The Kassalang rehabilitation area was also feared to be submerged during the monsoon season when the water level of the lake rises to its highest level. On the other hand, the forest department officials had warned those who were clearing the forest on the slopes of the hills and developing Jum farming that the land would not be given settlement to them. These uplands had been officially allocated for horticulture. Officially there was no explanation/ instruction of how this land would be used. Such uncertainty was pushing the minds of ordinary uneducated Jumma people towards extreme darkness. Due to the lack of seriousness in the huge rehabilitation process of a large number of incompetent government employees and the aggressive presence of many Bengali peasants, the Chakmas were feeling extremely skeptical and helpless.

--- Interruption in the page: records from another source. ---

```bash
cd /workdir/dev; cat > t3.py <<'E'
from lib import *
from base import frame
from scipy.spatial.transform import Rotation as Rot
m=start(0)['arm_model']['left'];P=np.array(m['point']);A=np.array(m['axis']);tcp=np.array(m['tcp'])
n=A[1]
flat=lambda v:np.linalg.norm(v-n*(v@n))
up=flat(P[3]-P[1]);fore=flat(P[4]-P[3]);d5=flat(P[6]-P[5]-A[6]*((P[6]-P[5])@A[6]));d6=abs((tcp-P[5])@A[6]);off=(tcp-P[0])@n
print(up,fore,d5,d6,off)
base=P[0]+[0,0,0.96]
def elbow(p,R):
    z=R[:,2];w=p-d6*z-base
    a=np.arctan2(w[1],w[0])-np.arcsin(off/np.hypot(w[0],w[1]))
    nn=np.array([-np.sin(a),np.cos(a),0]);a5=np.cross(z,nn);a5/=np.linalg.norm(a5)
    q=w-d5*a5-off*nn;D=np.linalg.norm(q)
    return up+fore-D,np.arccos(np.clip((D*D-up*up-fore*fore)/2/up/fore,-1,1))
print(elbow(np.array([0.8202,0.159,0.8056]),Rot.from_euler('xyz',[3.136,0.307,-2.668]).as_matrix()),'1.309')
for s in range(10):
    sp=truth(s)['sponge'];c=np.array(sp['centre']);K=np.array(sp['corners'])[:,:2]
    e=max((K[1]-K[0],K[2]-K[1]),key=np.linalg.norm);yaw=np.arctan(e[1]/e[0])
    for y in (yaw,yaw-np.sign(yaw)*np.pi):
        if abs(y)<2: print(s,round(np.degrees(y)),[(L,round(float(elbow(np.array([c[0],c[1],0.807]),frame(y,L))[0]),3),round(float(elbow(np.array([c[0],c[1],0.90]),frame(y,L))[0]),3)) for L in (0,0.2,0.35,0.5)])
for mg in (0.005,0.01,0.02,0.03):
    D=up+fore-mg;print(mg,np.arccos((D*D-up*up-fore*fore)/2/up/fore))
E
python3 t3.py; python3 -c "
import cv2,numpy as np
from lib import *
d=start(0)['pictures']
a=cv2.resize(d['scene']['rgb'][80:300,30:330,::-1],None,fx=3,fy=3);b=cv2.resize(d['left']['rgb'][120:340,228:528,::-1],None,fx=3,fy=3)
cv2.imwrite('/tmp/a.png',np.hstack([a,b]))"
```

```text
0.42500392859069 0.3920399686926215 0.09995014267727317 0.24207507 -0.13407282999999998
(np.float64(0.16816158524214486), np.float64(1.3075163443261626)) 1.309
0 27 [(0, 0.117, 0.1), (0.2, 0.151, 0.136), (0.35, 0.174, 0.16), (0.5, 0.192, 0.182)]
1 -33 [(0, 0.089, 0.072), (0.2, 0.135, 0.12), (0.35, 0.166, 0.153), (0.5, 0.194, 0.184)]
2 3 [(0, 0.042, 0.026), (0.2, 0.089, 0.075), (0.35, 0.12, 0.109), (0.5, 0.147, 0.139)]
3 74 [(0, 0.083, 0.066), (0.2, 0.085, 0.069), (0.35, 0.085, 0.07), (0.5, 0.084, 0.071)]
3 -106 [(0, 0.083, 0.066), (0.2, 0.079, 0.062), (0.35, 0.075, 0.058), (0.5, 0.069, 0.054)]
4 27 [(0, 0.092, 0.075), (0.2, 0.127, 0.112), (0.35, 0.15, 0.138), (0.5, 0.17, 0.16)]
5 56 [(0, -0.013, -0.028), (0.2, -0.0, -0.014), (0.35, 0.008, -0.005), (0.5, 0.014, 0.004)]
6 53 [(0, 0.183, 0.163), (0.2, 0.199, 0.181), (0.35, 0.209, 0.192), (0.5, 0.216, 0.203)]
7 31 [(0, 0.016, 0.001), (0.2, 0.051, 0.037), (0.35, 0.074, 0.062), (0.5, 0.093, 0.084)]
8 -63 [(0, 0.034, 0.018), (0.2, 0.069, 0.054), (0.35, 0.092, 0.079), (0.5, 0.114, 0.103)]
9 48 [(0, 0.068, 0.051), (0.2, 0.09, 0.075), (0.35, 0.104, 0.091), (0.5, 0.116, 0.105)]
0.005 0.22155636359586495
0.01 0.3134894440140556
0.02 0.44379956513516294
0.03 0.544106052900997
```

In the final stage, the Chakmas feared that their future would have to be built/passed under the authority of the Bengalis, and they were partially pushed into such a situation. While the transferring of displaced peoples by boats for rehabilitation to Kassalang was underway, it was alleged that many domesticated pigs belonging Chakma were being opposed to take in their boats by Bengali sailors. So, in these intolerant situations, many Chakmas had removed themselves from being rehabilitated in Kassalang. On the other hand, they were being pressured to finalize their options for resettlement by February 1960. In such a volatile environment, the lack of proper management and guiding for the thousands of Jumma evacuees uprooted by the Kaptai Dam plunged them into extreme crisis.